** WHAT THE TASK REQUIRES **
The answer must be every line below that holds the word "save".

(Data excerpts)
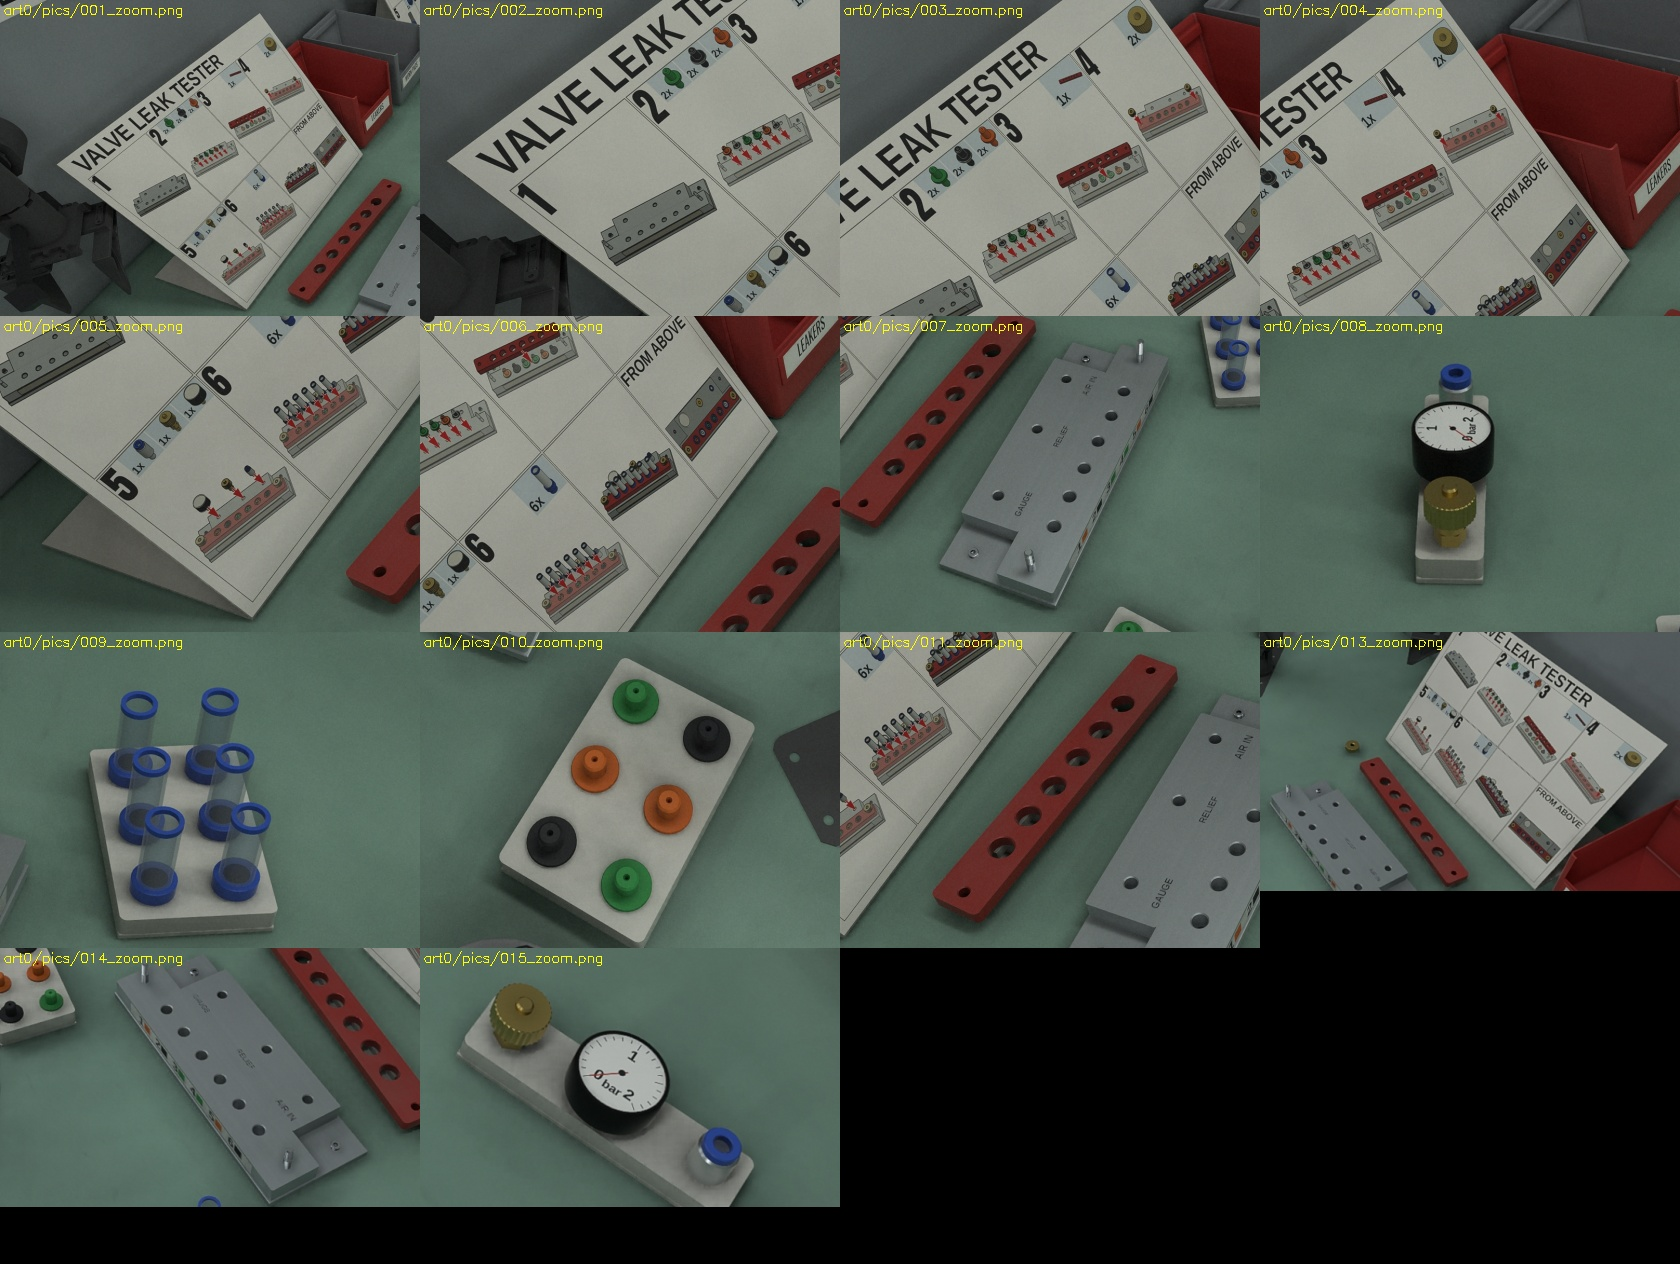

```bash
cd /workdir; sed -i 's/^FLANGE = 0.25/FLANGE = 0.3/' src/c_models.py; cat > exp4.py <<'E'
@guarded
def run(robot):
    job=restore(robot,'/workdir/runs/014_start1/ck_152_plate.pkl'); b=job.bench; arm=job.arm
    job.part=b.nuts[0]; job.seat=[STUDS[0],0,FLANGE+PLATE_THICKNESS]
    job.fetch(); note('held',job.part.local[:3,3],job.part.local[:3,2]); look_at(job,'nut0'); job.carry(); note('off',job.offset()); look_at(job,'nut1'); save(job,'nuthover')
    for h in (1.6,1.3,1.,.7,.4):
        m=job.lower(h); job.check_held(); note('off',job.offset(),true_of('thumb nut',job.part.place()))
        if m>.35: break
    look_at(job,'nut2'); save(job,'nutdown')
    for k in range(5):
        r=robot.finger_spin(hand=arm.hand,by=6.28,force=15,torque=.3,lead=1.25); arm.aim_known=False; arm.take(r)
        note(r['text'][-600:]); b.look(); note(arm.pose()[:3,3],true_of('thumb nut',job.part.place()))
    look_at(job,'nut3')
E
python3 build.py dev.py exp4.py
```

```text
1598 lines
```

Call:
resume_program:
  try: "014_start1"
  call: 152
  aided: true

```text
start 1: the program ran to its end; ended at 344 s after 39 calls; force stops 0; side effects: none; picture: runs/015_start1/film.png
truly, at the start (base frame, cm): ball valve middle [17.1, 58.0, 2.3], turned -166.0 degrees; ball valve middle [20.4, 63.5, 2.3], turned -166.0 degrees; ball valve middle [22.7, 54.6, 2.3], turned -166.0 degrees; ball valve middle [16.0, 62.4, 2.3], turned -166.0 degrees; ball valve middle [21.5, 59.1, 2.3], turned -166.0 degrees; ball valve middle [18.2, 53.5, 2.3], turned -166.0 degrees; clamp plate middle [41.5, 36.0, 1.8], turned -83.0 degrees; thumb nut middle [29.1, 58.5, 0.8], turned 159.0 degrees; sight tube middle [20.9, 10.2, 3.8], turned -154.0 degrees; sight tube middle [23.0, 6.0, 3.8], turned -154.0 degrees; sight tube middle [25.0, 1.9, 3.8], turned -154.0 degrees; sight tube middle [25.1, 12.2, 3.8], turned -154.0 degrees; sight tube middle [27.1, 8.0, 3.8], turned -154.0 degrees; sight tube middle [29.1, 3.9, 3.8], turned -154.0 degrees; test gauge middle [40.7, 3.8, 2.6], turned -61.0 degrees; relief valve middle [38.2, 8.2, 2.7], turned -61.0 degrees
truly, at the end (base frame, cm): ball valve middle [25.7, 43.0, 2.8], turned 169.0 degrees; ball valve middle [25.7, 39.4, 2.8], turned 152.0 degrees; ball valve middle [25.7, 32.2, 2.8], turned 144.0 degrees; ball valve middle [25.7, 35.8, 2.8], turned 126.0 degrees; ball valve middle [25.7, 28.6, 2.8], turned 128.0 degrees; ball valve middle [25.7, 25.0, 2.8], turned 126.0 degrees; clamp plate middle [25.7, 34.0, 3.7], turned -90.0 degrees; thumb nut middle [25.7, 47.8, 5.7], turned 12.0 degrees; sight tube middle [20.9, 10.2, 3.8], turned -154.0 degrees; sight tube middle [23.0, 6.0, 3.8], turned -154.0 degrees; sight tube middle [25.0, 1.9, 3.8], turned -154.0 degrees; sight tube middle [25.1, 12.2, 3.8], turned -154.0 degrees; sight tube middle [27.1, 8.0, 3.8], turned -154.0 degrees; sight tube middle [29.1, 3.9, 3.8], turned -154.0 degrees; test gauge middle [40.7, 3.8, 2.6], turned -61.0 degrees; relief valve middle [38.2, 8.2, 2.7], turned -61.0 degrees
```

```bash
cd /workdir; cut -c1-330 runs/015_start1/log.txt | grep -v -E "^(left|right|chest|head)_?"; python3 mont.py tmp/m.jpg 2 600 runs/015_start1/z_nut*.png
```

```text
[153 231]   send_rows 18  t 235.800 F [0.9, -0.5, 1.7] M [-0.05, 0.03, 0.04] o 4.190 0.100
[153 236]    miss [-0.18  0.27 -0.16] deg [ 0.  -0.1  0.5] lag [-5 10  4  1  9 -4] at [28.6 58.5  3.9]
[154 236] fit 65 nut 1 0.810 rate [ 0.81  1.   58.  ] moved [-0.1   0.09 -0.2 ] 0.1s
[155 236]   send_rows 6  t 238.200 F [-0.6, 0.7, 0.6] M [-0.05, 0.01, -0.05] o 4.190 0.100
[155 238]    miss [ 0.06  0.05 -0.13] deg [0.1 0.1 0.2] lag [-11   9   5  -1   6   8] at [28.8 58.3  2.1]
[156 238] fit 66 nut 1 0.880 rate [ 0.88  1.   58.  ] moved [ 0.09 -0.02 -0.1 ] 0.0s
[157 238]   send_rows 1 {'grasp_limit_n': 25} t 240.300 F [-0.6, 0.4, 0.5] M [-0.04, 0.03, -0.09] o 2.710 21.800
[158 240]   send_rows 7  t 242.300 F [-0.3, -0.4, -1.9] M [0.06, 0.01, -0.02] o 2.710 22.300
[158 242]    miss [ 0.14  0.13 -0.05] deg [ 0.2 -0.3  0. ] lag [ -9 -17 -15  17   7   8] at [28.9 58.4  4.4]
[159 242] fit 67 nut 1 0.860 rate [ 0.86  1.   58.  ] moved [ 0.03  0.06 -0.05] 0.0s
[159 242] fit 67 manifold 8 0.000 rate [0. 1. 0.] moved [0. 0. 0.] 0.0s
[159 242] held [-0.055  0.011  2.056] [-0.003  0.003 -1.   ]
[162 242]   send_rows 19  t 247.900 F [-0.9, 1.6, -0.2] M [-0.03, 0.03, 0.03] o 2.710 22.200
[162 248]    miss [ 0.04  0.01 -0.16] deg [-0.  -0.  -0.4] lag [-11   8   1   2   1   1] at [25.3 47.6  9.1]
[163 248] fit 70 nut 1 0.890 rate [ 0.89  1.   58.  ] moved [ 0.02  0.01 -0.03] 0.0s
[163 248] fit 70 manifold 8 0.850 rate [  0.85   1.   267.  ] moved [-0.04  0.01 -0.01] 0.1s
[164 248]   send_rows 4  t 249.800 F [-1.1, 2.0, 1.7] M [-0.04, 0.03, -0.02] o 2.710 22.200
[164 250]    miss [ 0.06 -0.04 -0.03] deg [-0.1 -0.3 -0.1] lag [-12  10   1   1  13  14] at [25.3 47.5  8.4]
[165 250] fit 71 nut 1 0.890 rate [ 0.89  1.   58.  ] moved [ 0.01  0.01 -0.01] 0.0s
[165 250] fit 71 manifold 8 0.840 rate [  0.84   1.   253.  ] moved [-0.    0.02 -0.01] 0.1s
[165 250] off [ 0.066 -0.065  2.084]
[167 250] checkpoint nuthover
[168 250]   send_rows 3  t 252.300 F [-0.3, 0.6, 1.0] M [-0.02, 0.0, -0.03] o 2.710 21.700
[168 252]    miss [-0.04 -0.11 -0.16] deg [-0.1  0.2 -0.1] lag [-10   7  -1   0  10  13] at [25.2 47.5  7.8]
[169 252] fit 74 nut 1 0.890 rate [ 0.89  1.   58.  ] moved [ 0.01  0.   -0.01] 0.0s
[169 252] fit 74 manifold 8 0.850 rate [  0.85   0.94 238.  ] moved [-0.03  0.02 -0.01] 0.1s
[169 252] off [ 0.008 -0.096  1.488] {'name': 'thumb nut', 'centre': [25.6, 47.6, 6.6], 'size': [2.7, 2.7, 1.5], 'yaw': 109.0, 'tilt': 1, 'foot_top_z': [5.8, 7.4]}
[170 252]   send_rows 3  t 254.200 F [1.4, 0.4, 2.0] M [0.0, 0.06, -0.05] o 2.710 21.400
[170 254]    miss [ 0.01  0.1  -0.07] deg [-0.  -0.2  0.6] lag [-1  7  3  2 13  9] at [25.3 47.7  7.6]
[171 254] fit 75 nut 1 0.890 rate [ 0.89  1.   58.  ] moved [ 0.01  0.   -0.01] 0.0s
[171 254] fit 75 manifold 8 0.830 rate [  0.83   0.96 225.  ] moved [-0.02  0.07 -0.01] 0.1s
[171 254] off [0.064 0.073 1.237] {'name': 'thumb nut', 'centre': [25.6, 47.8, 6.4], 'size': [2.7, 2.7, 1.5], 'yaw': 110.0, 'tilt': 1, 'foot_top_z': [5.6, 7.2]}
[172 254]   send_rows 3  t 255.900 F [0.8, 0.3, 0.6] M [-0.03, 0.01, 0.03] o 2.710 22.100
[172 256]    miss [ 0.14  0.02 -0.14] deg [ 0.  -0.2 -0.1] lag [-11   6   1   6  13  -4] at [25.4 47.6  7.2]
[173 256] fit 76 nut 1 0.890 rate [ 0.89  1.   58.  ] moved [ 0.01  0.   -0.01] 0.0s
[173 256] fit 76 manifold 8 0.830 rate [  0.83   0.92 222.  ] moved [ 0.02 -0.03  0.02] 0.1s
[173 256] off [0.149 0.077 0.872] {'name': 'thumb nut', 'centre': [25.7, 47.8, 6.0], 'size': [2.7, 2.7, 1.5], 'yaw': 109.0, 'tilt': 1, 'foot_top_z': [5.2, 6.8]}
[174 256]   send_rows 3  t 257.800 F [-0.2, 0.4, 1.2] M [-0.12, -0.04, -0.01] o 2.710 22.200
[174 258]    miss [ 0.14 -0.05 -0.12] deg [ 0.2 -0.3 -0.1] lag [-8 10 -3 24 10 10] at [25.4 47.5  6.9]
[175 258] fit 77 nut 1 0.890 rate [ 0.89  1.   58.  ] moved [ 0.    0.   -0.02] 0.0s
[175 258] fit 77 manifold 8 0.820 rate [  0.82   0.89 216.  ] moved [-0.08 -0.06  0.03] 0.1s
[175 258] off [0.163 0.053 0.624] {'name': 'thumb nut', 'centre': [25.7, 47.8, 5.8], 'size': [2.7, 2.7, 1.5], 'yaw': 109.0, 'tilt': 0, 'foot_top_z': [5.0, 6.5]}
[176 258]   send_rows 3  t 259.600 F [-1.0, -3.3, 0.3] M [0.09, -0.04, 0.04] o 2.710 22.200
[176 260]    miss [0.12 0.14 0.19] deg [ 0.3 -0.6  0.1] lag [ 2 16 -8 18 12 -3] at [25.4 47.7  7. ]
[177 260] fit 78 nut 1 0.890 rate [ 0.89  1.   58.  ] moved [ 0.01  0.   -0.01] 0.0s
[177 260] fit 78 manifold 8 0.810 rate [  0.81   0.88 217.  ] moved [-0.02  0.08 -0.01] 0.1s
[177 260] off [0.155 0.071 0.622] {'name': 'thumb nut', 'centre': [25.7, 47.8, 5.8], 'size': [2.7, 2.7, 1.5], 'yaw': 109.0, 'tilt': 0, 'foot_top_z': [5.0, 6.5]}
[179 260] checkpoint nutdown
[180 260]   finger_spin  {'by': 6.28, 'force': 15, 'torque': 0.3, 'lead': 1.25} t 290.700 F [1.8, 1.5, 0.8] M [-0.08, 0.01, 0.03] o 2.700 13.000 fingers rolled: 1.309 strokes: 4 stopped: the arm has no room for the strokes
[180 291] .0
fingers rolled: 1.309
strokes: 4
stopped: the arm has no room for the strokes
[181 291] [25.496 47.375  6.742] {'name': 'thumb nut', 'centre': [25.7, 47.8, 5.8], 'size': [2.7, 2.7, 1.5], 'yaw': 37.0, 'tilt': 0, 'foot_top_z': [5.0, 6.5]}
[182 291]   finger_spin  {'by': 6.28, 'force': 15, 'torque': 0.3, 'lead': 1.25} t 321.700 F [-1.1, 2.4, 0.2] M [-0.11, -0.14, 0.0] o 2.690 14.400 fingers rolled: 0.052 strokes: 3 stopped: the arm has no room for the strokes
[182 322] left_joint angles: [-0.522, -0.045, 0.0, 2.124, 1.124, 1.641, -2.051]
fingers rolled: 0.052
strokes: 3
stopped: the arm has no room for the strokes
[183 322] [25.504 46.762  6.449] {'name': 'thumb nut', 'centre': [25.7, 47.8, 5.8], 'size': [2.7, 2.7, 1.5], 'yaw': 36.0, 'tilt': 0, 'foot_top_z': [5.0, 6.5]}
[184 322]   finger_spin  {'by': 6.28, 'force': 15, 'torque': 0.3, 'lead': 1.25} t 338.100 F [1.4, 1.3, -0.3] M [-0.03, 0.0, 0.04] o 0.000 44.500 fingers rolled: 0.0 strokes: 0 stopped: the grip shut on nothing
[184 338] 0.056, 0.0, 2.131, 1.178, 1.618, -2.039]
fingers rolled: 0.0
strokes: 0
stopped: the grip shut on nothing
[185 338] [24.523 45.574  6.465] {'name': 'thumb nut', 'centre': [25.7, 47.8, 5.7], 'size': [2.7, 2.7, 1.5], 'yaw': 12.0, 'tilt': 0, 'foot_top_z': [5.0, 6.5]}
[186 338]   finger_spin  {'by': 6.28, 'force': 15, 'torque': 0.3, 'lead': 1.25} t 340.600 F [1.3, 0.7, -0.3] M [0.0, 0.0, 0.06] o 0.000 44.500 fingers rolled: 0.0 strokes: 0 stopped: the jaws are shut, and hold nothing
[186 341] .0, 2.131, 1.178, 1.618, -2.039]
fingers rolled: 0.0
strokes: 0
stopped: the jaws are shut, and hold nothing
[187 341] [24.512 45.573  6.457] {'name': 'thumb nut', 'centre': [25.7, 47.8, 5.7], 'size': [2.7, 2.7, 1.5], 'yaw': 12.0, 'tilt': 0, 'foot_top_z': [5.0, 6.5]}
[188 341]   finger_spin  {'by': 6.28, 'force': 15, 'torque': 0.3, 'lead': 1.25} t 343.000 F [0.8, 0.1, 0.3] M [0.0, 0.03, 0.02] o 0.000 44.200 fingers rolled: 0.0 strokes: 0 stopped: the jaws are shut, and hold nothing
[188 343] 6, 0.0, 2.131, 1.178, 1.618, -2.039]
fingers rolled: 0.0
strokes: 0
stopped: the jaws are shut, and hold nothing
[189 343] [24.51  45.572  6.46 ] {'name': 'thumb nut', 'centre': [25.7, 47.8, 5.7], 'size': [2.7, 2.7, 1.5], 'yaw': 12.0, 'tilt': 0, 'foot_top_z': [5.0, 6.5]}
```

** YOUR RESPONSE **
    job.fetch(); note('held',job.part.local[:3,3],job.part.local[:3,2]); look_at(job,'nut0'); job.carry(); note('off',job.offset()); look_at(job,'nut1'); save(job,'nuthover')
    look_at(job,'nut2'); save(job,'nutdown')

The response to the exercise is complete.